Deux passions et un lieu

Les passions de Rancière, ce sont celle de l'égalité et celle de la vérité. Ces deux mots, bien sûr, ne sont pas synonymes ; l'un évoque plutôt la politique, l'autre plutôt la philosophie.

Son vrai lieu, c'est la philosophie. Car, derrière sa conception de la politique, Rancière professe une certaine vérité de l'homme : dès qu'il est question entre les hommes de leur humanité, c'est-à-dire perpétuellement, il y a un conflit entre eux au sujet de leur humanité. À travers l'exigence de l'égalité, ce que les uns réclament contre les autres, c'est d'être admis à l'humanité que ces autres monopolisent.

Aucune passion ne se justifie objectivement, et, à tous égards (morale, esthétique, politique…), la philosophie est un lieu qui n'est pas plus surplombant et illimité qu'un autre[5]. Chez Rancière, elle se veut d'autant moins souveraine qu'elle entend penser le dissensus fondamental (« la mésentente ») que les humains entretiennent entre eux, moins sur leurs conditions de vie dans la société ou leur statut dans le gouvernement (dans telle ou telle police) que sur leur humanité.

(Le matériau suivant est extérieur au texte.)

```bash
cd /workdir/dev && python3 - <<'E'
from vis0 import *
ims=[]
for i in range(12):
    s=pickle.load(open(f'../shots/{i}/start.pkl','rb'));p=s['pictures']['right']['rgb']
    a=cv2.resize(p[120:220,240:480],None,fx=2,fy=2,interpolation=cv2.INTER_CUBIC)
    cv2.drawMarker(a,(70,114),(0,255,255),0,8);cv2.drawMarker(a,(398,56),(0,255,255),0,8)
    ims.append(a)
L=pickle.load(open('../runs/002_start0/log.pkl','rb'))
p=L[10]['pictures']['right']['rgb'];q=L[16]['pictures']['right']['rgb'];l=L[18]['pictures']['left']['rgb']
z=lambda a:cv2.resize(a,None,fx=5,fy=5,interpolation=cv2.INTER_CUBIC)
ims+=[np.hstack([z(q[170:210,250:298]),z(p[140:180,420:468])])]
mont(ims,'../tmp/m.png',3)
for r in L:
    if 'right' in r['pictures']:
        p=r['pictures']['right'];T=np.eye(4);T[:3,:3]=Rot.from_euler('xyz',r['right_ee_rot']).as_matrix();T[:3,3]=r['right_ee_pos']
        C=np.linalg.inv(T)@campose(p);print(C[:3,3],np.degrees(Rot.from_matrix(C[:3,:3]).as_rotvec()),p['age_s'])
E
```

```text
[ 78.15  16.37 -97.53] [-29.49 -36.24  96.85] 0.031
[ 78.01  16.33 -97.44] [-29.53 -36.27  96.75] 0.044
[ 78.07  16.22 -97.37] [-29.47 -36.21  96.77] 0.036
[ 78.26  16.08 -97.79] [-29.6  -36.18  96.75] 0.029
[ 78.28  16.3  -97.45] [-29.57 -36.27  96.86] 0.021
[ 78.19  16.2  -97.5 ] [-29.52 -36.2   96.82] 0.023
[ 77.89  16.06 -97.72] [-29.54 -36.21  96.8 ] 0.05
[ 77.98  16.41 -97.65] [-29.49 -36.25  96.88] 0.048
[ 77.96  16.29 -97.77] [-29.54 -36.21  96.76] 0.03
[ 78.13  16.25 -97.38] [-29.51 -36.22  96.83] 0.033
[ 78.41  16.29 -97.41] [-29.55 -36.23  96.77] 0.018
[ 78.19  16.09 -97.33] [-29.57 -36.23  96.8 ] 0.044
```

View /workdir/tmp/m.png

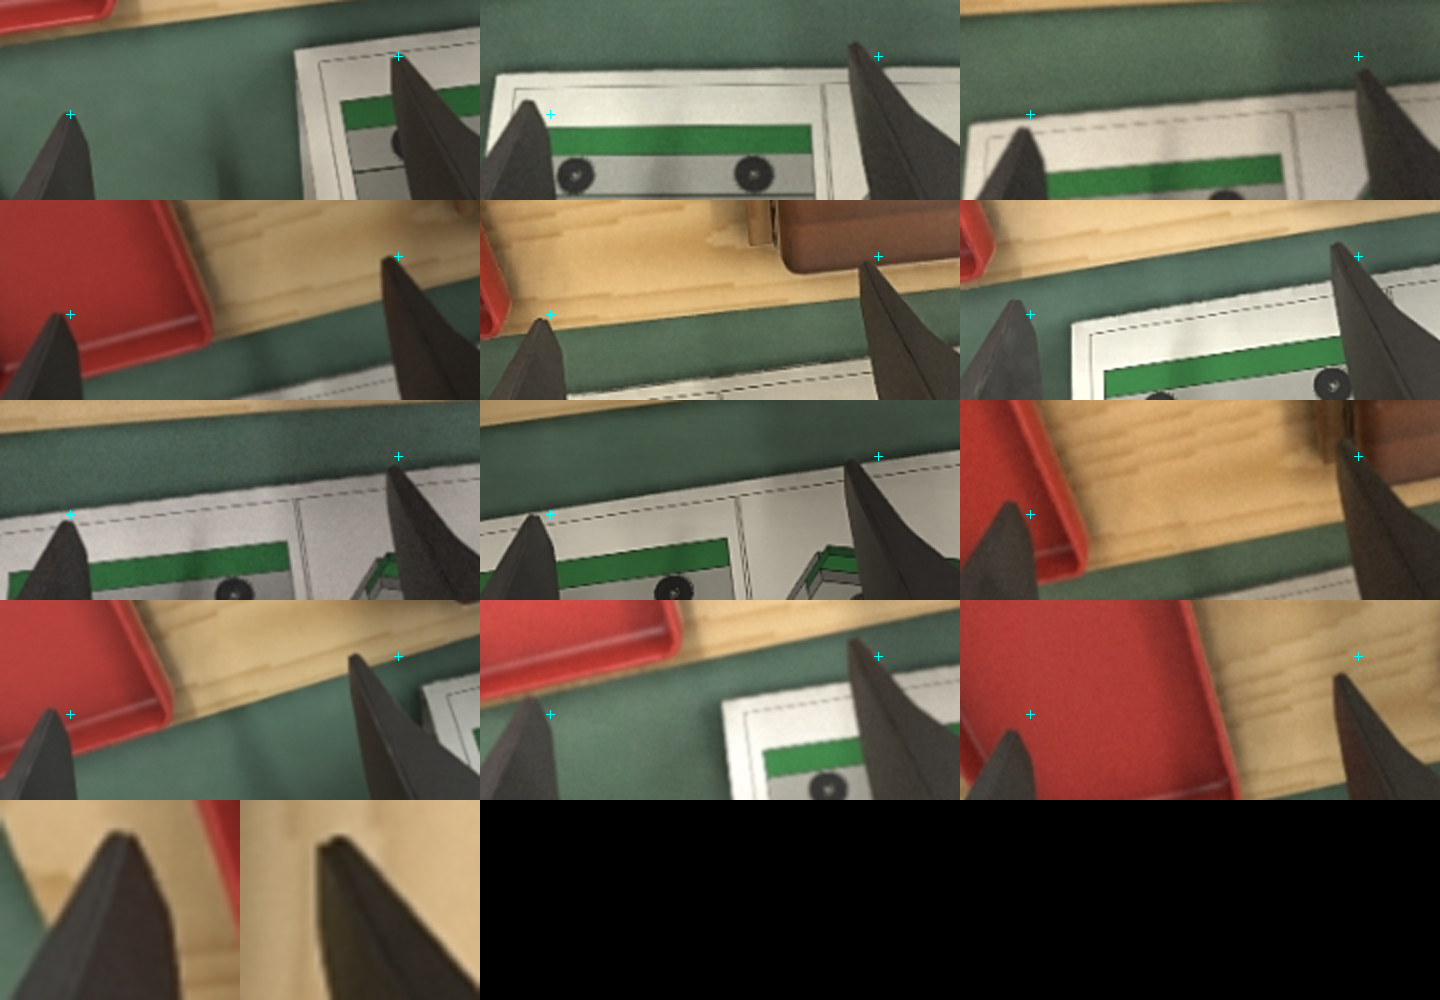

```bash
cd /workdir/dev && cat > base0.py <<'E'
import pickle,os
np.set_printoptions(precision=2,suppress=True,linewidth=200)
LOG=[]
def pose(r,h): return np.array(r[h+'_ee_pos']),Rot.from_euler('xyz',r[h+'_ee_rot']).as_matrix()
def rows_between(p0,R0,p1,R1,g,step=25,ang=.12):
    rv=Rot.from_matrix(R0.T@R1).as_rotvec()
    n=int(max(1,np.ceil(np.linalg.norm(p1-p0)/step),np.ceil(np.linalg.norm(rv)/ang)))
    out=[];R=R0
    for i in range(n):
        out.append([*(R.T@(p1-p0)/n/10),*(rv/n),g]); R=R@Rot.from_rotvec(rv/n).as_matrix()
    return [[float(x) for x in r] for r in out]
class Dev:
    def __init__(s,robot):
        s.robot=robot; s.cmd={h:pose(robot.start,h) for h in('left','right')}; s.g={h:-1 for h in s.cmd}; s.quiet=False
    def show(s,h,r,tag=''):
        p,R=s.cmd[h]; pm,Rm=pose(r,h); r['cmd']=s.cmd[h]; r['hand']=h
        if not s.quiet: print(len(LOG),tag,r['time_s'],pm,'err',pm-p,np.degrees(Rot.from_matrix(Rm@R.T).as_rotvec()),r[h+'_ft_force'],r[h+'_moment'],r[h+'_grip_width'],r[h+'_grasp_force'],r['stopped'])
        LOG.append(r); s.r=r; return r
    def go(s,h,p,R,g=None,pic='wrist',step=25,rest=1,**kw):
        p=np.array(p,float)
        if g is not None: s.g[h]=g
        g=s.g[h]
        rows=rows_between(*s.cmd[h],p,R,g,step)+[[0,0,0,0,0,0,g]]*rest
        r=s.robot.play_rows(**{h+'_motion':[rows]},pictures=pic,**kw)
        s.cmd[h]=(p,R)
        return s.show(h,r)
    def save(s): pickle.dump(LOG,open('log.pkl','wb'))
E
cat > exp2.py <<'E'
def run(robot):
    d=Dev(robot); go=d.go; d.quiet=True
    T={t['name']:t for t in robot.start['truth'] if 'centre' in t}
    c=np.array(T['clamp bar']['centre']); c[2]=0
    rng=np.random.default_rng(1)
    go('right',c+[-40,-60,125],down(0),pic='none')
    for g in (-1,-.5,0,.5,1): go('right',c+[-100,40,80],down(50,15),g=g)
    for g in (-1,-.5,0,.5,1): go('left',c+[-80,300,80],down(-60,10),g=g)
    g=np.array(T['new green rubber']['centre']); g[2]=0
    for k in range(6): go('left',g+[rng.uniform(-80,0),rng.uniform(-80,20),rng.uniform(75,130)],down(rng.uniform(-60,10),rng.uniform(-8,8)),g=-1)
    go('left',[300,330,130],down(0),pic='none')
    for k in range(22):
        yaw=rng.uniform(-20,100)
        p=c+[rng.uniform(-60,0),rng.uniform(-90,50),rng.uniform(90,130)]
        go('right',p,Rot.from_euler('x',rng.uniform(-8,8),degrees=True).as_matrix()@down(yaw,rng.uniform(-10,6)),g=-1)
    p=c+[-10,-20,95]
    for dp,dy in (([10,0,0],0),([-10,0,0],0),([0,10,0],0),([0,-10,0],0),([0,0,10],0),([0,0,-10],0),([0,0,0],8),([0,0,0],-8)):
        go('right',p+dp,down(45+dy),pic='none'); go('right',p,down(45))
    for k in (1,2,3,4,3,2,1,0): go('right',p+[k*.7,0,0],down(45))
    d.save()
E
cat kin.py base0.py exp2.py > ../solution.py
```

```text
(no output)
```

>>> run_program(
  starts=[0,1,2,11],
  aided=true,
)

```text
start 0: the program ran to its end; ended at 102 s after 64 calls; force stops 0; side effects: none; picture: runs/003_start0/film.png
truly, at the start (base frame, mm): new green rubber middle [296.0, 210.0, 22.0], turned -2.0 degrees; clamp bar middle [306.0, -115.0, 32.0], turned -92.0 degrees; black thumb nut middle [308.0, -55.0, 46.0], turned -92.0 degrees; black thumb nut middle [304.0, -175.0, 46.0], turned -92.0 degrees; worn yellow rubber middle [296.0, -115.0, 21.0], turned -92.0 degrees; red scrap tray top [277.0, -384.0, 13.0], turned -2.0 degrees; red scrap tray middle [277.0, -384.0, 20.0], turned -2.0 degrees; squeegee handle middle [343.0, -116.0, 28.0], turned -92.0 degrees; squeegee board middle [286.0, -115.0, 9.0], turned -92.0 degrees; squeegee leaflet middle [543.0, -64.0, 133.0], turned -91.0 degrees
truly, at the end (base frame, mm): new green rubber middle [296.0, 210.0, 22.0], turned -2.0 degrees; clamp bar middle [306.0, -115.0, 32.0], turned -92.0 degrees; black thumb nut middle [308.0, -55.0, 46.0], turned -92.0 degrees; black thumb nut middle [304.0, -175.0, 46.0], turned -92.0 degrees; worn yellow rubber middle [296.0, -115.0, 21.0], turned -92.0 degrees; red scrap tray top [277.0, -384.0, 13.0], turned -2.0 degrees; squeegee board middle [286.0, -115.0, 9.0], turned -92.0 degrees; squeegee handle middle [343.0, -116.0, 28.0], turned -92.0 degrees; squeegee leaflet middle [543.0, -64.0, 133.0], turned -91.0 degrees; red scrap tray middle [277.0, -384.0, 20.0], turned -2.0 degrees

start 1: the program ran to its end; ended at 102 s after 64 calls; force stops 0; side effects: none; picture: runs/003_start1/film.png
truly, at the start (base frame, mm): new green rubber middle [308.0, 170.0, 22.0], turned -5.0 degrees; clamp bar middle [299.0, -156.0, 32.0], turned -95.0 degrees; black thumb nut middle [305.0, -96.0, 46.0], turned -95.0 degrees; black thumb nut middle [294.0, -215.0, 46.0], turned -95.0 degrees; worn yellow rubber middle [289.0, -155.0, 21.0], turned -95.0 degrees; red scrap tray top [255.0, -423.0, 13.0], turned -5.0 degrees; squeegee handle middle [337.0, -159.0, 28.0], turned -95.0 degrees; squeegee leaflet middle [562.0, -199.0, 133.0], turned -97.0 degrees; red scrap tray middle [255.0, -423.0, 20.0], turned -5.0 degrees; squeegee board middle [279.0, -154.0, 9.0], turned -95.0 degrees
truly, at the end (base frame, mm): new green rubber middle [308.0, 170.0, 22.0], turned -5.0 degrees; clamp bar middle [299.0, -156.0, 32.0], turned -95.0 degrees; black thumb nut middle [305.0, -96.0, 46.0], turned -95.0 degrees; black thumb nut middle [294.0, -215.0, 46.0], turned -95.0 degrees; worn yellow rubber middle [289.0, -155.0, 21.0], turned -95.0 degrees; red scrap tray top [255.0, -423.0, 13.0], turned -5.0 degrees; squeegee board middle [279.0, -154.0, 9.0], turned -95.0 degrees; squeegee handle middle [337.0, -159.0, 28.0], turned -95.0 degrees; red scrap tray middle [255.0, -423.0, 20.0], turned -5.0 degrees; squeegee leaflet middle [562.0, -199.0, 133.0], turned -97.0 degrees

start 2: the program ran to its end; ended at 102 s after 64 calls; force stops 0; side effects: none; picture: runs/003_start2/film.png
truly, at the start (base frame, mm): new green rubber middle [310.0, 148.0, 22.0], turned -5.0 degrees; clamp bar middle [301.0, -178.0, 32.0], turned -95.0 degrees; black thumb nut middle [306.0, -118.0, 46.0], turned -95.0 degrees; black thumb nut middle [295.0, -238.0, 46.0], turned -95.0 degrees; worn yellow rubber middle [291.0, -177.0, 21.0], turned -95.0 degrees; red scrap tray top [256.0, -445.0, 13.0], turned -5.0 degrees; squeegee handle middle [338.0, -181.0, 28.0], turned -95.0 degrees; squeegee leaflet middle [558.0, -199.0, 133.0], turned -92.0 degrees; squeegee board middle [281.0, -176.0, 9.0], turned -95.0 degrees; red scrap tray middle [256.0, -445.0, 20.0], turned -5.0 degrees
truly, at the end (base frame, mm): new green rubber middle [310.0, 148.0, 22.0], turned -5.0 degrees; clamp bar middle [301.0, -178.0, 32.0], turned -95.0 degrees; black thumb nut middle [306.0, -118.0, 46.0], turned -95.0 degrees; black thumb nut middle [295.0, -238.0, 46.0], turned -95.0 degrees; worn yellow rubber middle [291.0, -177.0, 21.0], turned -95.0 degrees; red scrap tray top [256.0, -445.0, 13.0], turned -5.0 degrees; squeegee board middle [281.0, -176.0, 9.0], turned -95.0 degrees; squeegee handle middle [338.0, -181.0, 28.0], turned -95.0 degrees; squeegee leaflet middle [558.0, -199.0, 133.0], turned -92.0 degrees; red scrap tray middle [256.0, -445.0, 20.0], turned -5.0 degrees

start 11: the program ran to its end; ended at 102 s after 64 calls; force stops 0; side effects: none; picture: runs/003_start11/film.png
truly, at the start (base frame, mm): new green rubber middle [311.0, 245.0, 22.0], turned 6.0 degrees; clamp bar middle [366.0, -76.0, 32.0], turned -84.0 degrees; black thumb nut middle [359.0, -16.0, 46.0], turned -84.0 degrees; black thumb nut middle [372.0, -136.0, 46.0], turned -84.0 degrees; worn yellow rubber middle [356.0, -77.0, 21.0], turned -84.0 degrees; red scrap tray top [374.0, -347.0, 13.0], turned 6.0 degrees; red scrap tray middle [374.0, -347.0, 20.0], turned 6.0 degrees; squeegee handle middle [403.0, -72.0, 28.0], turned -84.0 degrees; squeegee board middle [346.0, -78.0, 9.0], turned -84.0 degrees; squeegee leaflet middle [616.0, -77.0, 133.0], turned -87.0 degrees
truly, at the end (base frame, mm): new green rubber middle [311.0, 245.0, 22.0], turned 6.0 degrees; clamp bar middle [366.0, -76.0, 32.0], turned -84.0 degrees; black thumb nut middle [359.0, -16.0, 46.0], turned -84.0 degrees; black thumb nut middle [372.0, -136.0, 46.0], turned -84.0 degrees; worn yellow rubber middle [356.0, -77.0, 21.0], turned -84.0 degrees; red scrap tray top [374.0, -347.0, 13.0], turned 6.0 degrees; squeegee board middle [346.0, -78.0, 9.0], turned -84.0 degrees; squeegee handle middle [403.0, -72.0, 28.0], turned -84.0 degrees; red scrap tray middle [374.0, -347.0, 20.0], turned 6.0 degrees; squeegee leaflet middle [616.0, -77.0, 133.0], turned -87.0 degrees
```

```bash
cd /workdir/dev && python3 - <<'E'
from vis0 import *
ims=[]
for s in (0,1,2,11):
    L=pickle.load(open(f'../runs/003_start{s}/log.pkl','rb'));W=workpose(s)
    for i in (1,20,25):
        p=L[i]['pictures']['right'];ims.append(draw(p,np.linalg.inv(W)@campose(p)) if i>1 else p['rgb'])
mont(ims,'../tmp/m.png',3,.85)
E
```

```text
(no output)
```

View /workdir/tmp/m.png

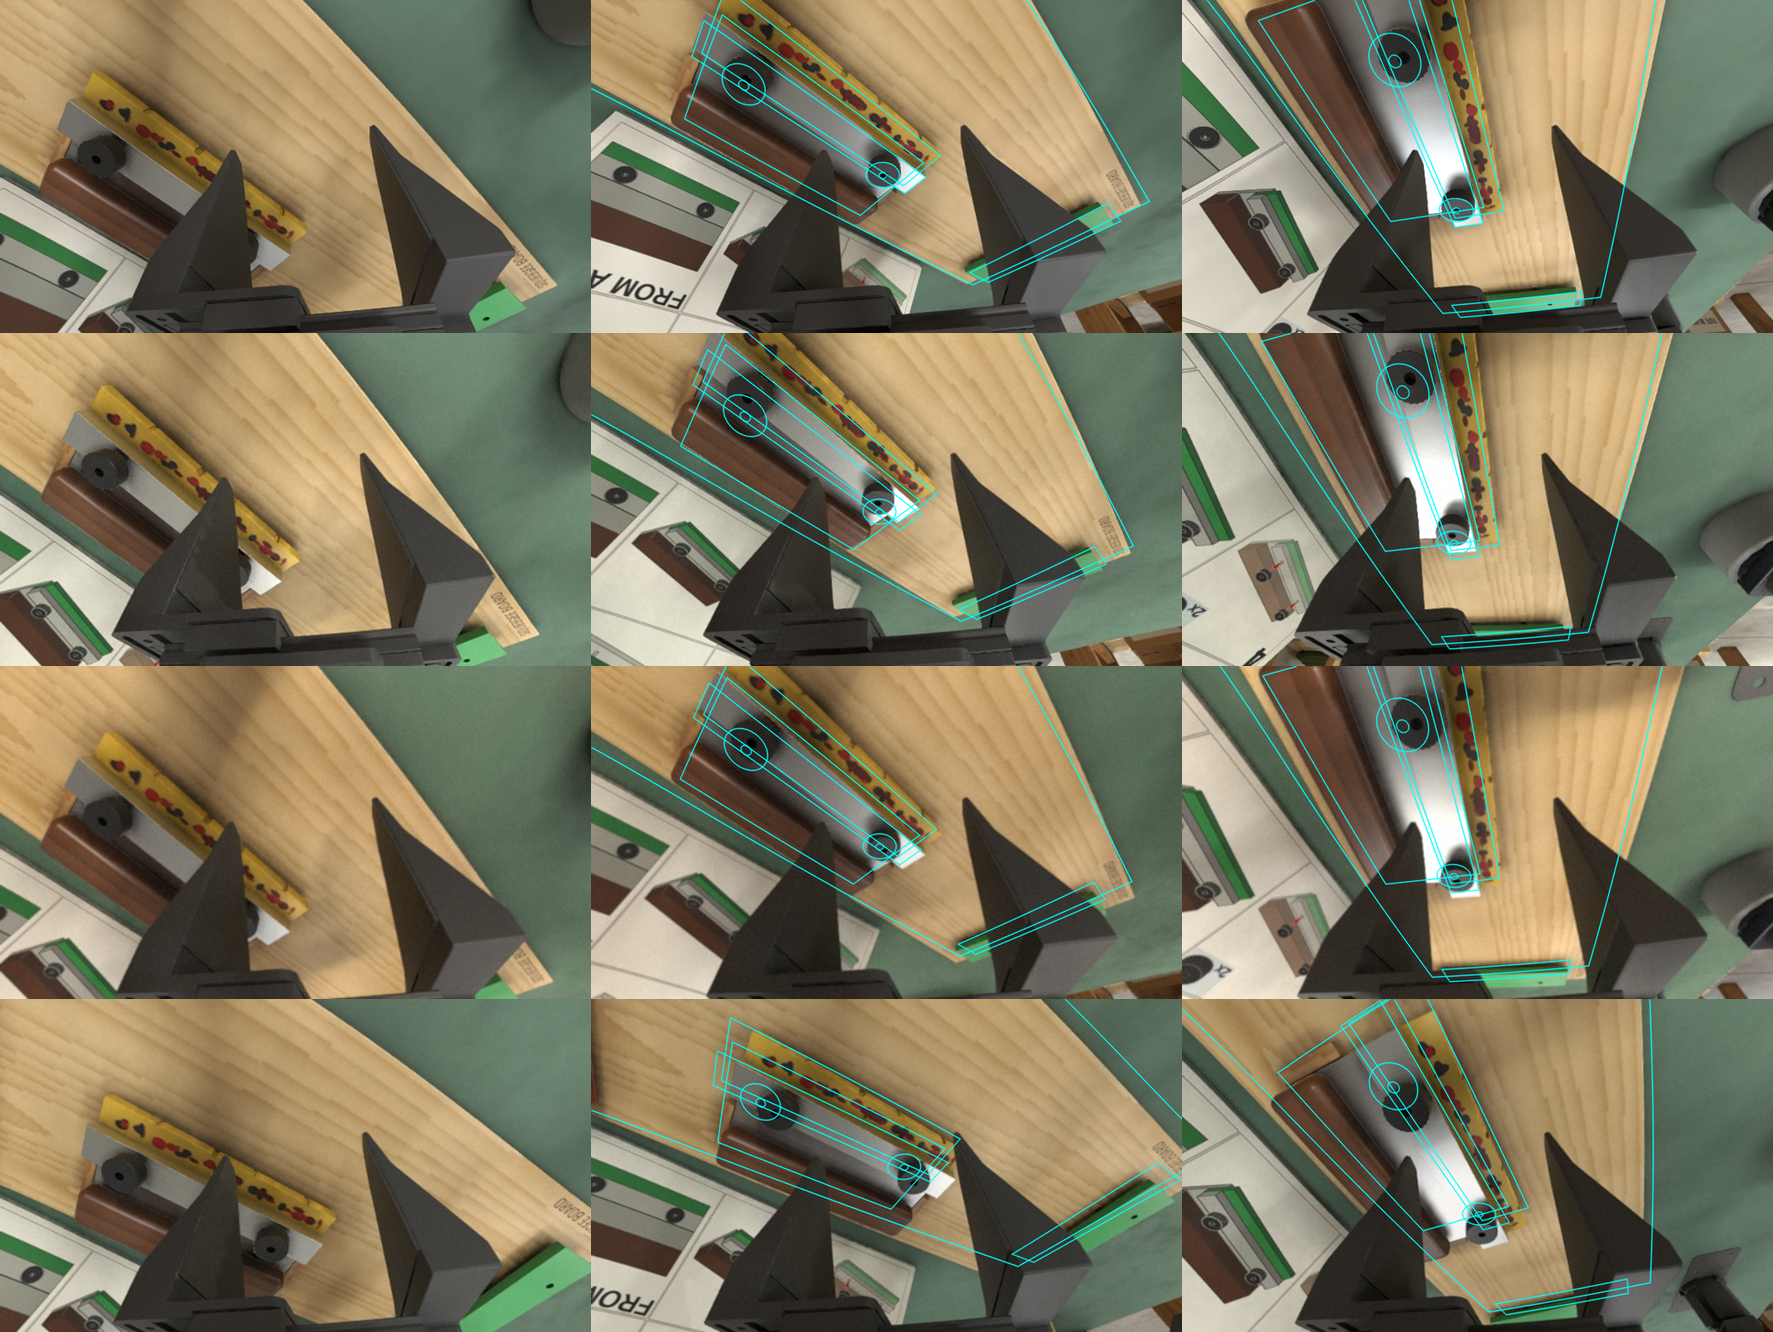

C'est ce qui fait que les dernières lignes du livre résonnent d'un accent prenant, que l'on dirait spinoziste :

[La démocratie] n'est portée par aucune nécessité historique et n'en porte aucune. Elle n'est confiée qu'à la constance de ses propres actes. La chose a de quoi susciter de la peur, donc de la haine, chez ceux qui sont habitués à exercer le magistère de la pensée. Mais chez ceux qui savent partager avec n'importe qui le pouvoir égal de l'intelligence, elle peut susciter à l'inverse du courage, donc de la joie. (p. 106)

Pierre Campion



[1] Jean-Claude Milner, Les Penchants criminels de l'Europe démocratique, Verdier, 2003.

[2] Jacques Rancière, Le Partage du sensible. Esthétique et politique, Paris, La Fabrique éditions, 2000. Voir sur ce site le compte rendu que j'en ai fait.

[3] Platon, Les Lois, III, 689e-690d. Je cite ce passage d'après l'édition des Œuvres complètes de Platon dans la coll. de la Pléiade, vol. II, traduction de Léon Robin, 1950, pp. 726-727.

[4] Jacques Rancière : Le Maître ignorant. Cinq leçons sur l'émancipation intellectuelle, Fayard 1987 ; Les Noms de l'histoire. Essai de poétique du savoir, Seuil, 1992 ; Mallarmé. La politique de la sirène, Hachette, 1996.

[5] Sur cette question, voir l'article de Jacques-David Ebguy : « Le travail de la vérité, la vérité au travail : usages de la littérature chez Alain Badiou et Jacques Rancière », dans « Les philosophes lecteurs », Fabula LHT (littérature, histoire, théorie), n 1, février 2006.